People are not puzzles. A zero sum game is not a good model for a functioning society.

Unfortunately for an episode that’s so invested in the idea of community and humanity, though, the companions were easily the least interesting people on screen. That’s a shame: these characters and their dynamics are pretty unusual for New Who, and I want to love them, but I’m finding them strangely affectless and flattened, far outshone by the two strong female leads in this episode – Thirteen, of course, who remains a joy to watch, and Angstrom, a queer woman battling incredible odds to reunite her persecuted family (be still my beating heart).

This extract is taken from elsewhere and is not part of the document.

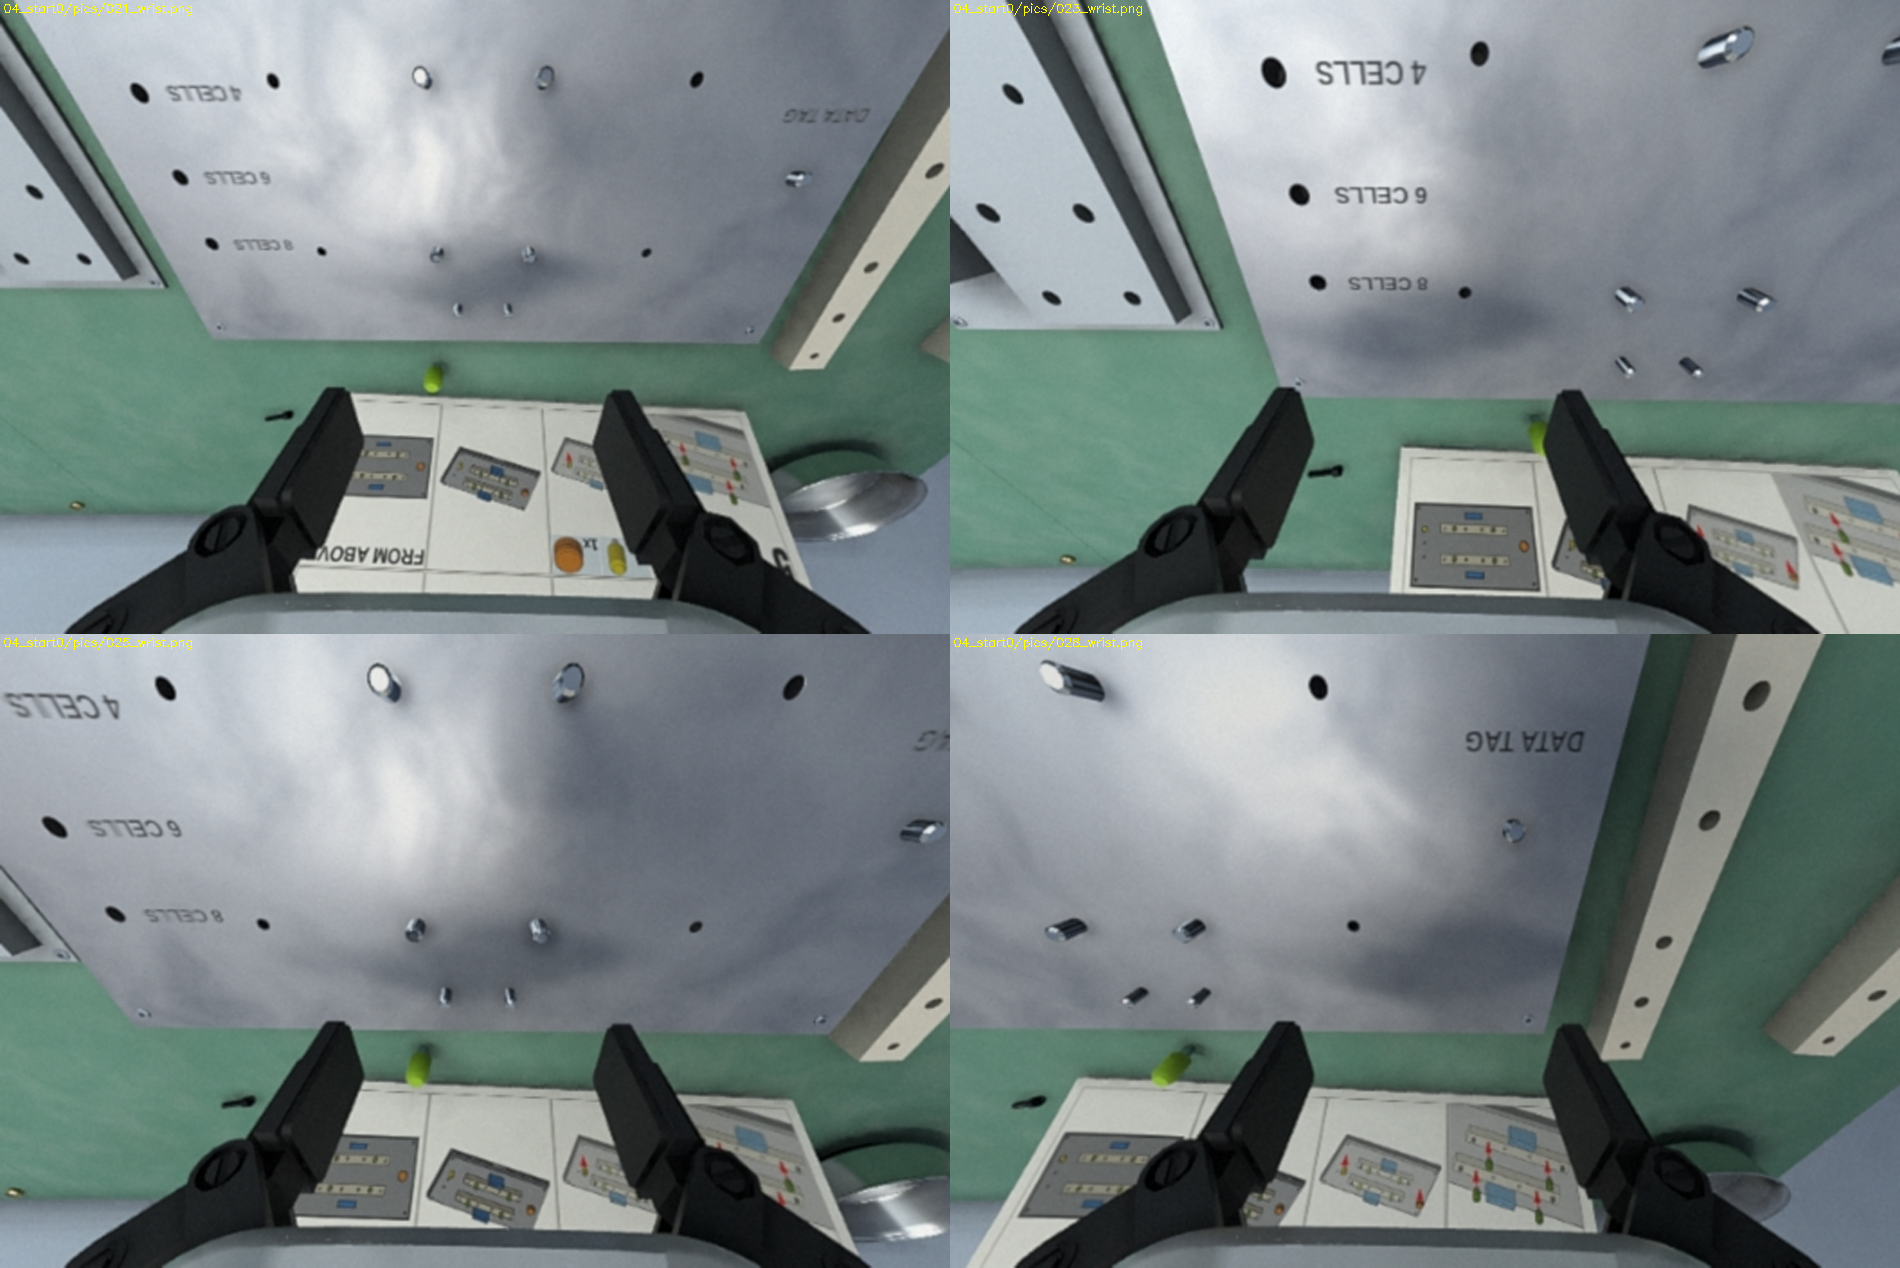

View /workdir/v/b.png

Thirteen and Angstrom made this episode personal, godsdammit. In particular, the scenes in which Thirteen finds her TARDIS again make up for the unconvincing companions approximately ten times over. The Doctor’s relief and love for her ship are palpable, but there’s also a sense that these scenes are for every woman who grew up wanting to fly the TARDIS. All the Trumps and Kavanaughs and idle Twitterers in the world cannot stop us, harhar. Which is in some ways a fantasy, but it’s a delightful one, one which we can curl up in for 45 minutes every Sunday, and, as the late great Terry Pratchett said of fantasy:

You need to believe in things that aren’t true. How else can they become?

For all its flaws and blind spots, this iteration of Doctor Who is shaping up to be a fantasy that’s worth believing in: one in which everyone has something to contribute and everyone is valued and tyrants can be defeated with a snap of the fingers.

Because: how else can these things become?

2 thoughts on “Doctor Who Review: The Ghost Monument

  1. I didn’t say how great Susan Lynch was as Angstrom. Both she and Shaun Dooley as Epzo were playing familiar types, but they were displaced into a science-fiction environment in a way that enabled the contemplation of what might be now unpalatable in the early evening. There was something about Angstrom in performance and appearance which suggested that she’d come through for the regulars, where Epzo, revealed as the product of an abusive society, would need more effort to effect a transformation.

    Liked by 1 person

    1. Yes – I really like the new Who team’s willingness to broach difficult topics in a way that’s still approachable for young audiences. And Epzo definitely felt unusual in being a “villainous” character who still gets a happy ending. That’s a really interesting recognition that they’re actually both victims of an oppressive system – I feel that’s not something that would have happened in Moffat’s run, necessarily.